襲撃予告と用心棒
「明日ヒマ?」
そう田代さんに問われたのは寮まであと10分弱で着く頃だった。
「瘴気蛟のグループに近々カチこもうと思ってたんだ。どうせだし食わせてやるよ」
「……はい?」
「鳥海さんは、仕事のスケジュールとか大丈夫?」
「あ、私はもう休業してるんで大丈夫です」
「そっか、なら話は早いな」
田代は俺抜きでどんどん話を進めると、満足そうに頷いた。
「よし! じゃあ明日の朝迎えにくるから。寝坊するんじゃないぞ?」
「小鳥遊、今の車は一体何?」
玄関に着くと仁王立ちしている樹里さんに出くわした。どうやら俺が車から出てきた様子を見ていたらしい。
「……ただの知り合いの車です」
俺は横を通ろうとしたが、すぐに襟を掴まれた。
「本当に?」
「本当ですよ。今日、友達と昼食食べに行くって話したじゃないですか」
「あー、そんな話してたね」
「で、食べ終わって帰ろうとしたら、車で来たから一緒に乗って行こうって話になったんですよ」
実はあれは暴力団の総長の娘の車で、ついさっきまでそのお父さんと話してたんですー、なんて言えるわけない。俺は咄嗟に思いついた嘘でその場を逃れようとした。

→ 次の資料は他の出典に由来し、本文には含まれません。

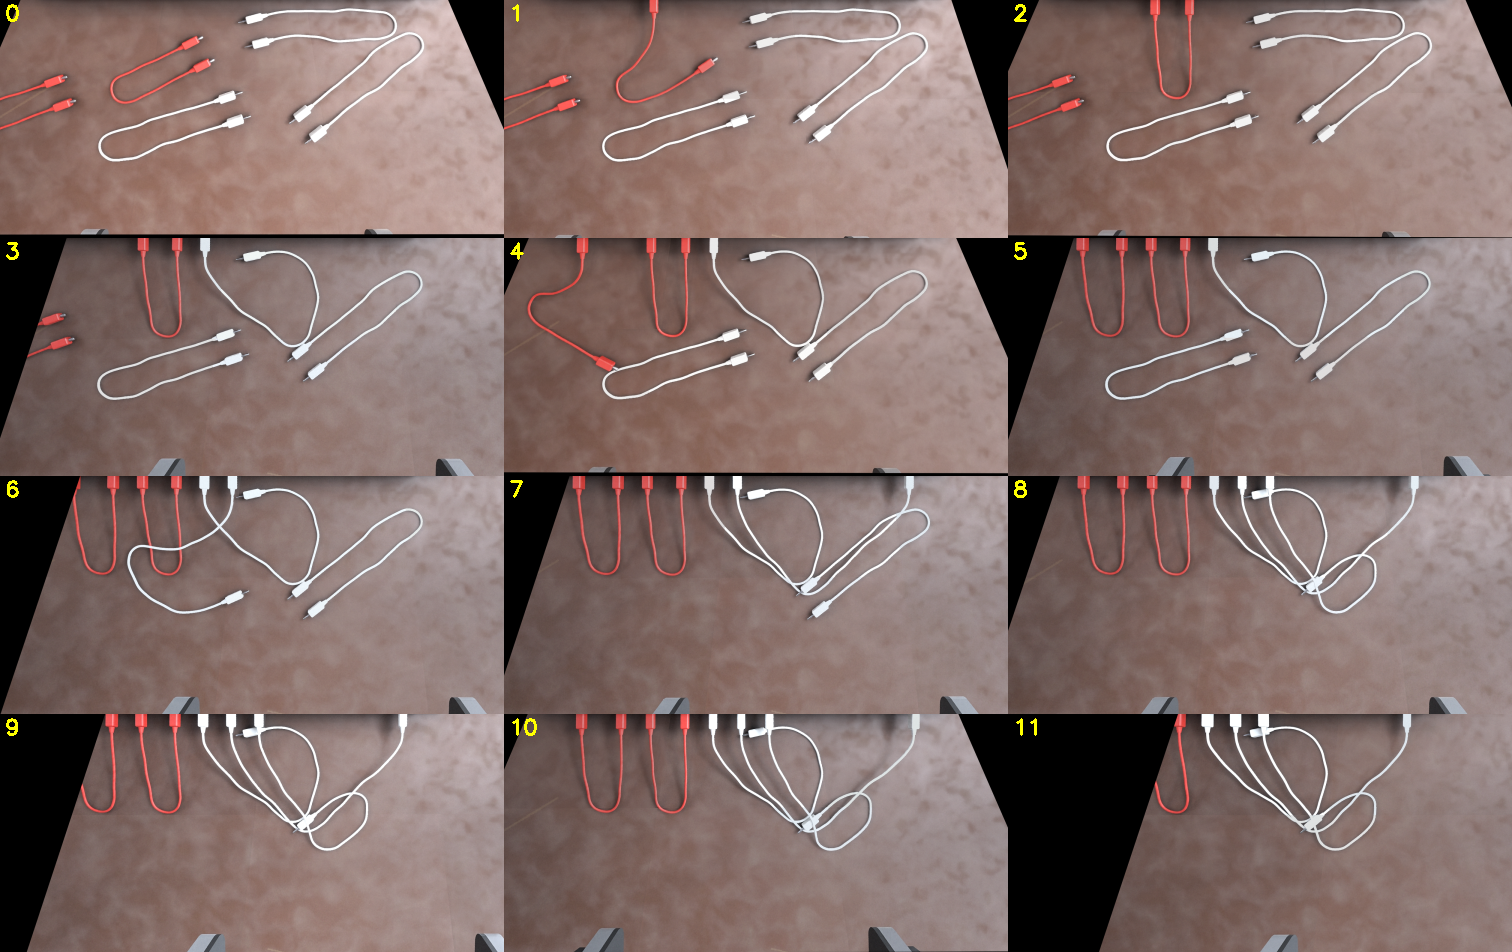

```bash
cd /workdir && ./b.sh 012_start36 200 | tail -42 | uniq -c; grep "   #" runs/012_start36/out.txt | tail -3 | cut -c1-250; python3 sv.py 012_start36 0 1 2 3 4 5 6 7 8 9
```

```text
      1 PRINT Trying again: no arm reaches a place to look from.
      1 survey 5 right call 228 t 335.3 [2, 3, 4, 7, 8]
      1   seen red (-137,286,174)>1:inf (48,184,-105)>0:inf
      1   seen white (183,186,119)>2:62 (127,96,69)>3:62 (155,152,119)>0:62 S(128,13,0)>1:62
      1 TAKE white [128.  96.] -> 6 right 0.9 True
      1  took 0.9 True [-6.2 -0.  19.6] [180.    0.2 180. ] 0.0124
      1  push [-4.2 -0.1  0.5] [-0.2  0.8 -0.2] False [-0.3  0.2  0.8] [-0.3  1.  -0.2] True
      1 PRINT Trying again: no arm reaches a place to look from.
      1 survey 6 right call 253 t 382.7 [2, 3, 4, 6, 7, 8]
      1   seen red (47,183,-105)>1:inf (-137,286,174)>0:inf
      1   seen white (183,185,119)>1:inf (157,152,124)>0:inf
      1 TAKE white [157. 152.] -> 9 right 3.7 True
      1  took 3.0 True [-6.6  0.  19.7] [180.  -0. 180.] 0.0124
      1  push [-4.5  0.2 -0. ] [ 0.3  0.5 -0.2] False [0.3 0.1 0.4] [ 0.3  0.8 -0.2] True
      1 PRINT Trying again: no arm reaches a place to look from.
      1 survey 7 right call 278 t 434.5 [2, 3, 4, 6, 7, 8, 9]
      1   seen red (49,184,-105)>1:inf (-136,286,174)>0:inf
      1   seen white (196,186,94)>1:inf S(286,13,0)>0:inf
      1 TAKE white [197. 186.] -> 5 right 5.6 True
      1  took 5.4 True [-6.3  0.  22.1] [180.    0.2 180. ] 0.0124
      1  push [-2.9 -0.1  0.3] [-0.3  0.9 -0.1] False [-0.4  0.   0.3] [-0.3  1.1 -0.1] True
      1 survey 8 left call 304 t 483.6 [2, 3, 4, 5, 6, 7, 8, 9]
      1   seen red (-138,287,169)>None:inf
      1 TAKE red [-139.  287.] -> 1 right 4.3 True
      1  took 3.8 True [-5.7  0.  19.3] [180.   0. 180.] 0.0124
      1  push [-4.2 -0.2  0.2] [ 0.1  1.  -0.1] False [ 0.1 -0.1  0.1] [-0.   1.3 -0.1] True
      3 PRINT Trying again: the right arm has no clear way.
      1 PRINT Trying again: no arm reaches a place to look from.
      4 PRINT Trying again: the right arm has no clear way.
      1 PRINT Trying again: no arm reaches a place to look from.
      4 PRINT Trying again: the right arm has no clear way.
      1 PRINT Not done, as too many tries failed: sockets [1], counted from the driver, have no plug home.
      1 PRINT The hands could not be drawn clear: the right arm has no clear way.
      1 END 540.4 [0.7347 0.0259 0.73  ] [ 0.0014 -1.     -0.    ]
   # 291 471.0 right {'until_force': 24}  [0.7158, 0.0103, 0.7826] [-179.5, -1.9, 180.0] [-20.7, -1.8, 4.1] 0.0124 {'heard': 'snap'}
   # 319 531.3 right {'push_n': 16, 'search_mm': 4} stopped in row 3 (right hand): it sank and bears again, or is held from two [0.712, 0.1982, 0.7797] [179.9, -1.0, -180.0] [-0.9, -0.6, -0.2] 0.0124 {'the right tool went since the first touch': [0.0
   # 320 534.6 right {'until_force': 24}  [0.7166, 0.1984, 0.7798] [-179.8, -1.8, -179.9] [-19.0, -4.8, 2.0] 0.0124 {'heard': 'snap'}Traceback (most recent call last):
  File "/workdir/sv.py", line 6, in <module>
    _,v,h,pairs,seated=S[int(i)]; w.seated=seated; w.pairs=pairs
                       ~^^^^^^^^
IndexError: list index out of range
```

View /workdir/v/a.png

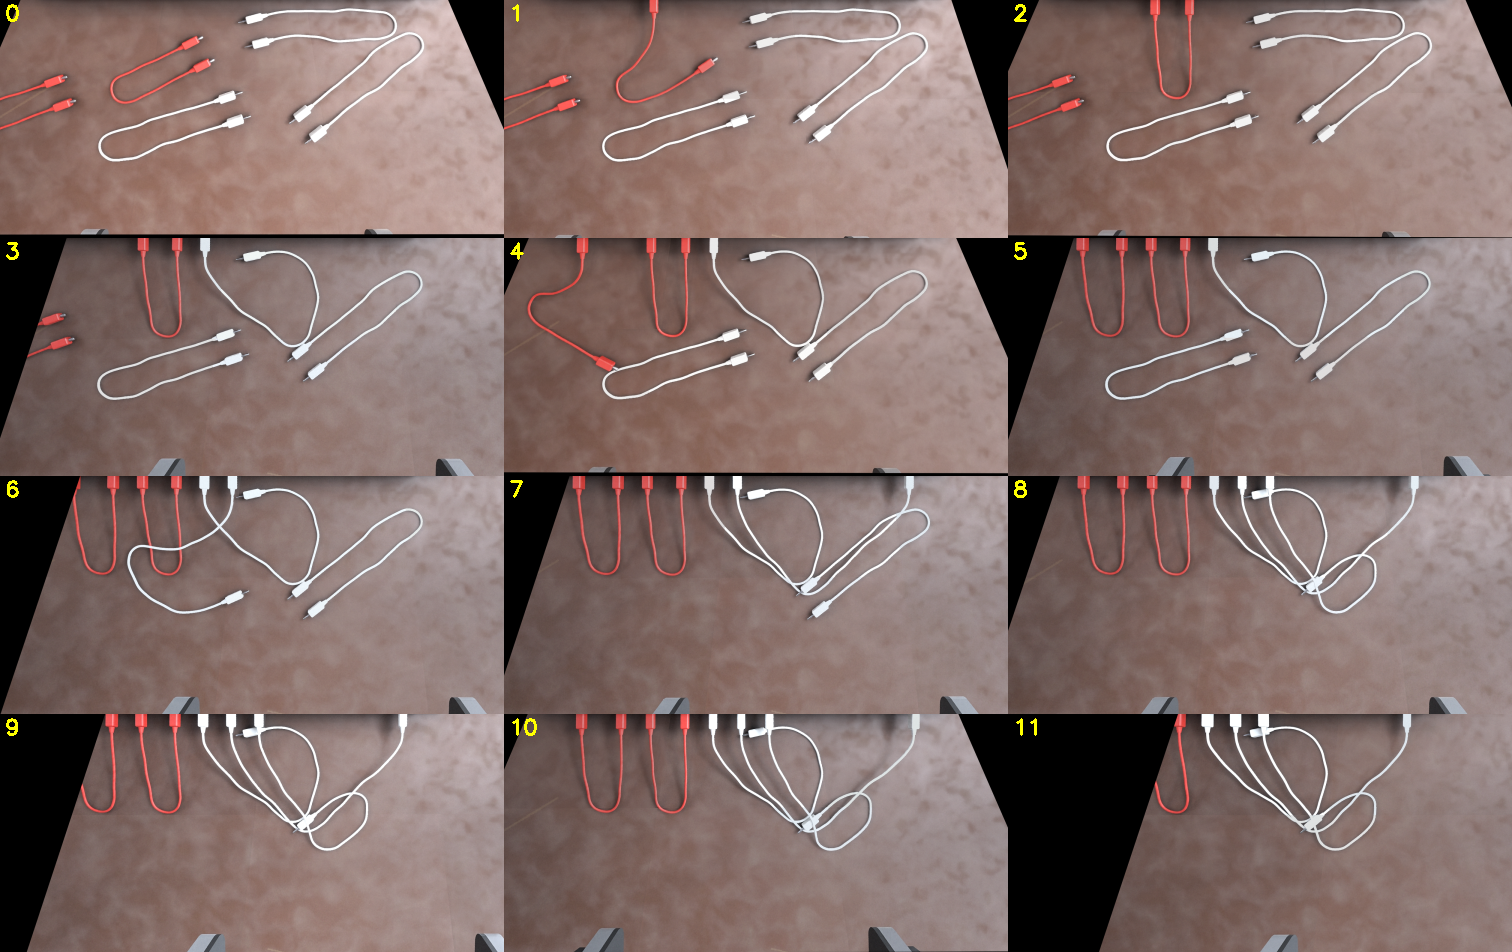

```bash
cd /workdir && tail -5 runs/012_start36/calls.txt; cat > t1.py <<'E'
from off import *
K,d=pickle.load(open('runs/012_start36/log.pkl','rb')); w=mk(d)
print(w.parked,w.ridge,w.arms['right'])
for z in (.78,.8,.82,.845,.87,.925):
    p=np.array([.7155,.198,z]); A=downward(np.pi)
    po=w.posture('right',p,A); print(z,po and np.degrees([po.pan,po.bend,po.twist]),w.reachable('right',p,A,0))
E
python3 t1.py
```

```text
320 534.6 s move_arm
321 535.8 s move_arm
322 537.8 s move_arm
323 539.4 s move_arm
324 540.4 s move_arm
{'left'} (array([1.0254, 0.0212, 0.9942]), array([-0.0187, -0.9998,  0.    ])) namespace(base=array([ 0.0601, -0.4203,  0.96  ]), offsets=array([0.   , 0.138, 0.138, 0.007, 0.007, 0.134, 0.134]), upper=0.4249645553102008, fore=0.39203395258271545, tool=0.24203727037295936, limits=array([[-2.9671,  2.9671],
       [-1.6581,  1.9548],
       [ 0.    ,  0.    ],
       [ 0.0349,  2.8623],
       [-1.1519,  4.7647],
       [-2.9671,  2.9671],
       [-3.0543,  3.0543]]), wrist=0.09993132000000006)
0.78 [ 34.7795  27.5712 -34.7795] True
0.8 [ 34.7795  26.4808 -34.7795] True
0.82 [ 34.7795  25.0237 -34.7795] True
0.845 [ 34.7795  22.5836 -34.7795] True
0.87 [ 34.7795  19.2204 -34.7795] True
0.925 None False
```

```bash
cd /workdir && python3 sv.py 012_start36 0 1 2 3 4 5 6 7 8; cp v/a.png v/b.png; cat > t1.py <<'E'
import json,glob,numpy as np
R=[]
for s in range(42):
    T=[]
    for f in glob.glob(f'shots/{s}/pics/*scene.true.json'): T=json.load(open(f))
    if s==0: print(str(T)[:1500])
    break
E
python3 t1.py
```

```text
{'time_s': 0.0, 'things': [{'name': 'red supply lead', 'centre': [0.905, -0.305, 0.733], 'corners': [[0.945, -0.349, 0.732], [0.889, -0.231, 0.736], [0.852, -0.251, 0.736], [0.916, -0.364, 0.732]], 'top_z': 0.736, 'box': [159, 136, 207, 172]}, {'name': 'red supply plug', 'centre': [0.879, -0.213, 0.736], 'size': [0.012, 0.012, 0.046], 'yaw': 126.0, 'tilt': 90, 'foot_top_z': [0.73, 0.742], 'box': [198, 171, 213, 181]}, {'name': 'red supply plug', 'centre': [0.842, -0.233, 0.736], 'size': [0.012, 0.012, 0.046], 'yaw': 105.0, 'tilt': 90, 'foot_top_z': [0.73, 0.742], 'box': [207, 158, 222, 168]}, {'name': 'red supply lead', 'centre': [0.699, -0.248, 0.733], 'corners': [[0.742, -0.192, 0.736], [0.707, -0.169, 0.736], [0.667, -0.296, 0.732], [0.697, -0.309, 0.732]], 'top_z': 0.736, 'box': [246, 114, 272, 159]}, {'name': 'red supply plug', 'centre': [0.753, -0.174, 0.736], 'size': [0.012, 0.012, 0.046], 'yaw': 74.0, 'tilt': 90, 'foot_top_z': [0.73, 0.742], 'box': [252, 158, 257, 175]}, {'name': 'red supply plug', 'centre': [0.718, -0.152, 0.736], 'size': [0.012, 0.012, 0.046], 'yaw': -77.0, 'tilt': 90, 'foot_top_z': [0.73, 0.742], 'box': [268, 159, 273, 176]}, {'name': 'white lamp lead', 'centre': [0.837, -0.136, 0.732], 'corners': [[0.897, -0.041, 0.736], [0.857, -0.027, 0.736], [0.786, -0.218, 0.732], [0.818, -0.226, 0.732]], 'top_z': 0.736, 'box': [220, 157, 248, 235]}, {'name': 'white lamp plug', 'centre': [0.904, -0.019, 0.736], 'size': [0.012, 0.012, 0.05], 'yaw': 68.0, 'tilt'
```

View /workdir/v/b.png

「ふーん……ずいぶんお嬢さんなお友達だね。ならいいけど」
そう言うと樹里さんはパッと手を離して奥へと引っ込んでいった。
「……面倒くさいことになったなー」
俺は部屋に戻ると真っ先にベッドに倒れこんだ。ただの昼食タイムのはずがバトル突入だったり、一方的リンチだったり、事務所強制連行だったり、回避不可スカウトだったり、と今日は厄日かというくらい色々面倒くさいことが起きた。しかも「遅れてる」というショックな一言付きだ。一応ファーストバトルをしたプレイヤーなのに。
「これが夢なら今すぐ覚めて欲しいな……」
しかしデバイスに登録された連絡先はいくら頬をつねっても消えなかった。どうやらこの悪夢はもうしばらく続きそうだ。
ーーー
「どうぞどうぞ、好きなだけ食べてください!」
その数日前の晩。細身で眼鏡をかけた男が、ガタイのいい大男を接待していた。大男は机の上に大量に積まれたジョッキとグラス、空の食器を見ると、申し訳なさそうにつぶやいた。
「ほんなごとよかと?」
「良いんですよ! これくらいお安い御用です!」
博多弁で喋る男に眼鏡の男はニコニコ笑顔で返した。
「で、今回ん仕事はなしてしゅ?」
「実は、近々私達のチームに妖精猫のチームが攻め込んでくるようで」
「あー、妖精猫なら聞いたこつはあっけん。刀使い……やったか」
「はい、接近戦で能力を使わずに戦えば確実に殺されてしまう、という評判を持つほどの強豪プレイヤーです。そんな化け物に私どものような弱いチームがかなうわけがないんですよ」
そう言って眼鏡の男はジョッキを飲み干した。
「そこで我々としては是非九州きっての実力者であるあなたを雇いたいわけですよ」
「なるほど……。しかしうちがそげな強かやつの相手になるか?」
「相性が良くないと思ってたら、わざわざ福岡までスカウトに来てませんよ」
すると愉快そうに大男が笑い出した。そして、真顔になると小声でこう話しかけた。
「……報酬は?」
「……うちの若い奴、自由に食べてください」
そう眼鏡の男が小声で返すと大男は今度、大声を出して笑い出した。
「にしゃ、ほんなに蛟か? うちには狐にしか見えんぞ?」
「そうですか?」
「そーばい」
「はい、ビールお待ちどうです!」
その時、元気のいい店員が先ほど注文されたジョッキに入ったビールをテーブルに並べた。
「では、運ばれて来たことですし勝ち戦を祈って乾杯しますか」
「また乾杯すると? 何度目か?」
そう言って眼鏡の男はジョッキを掴んだ。大男も呆れながらそれに従う。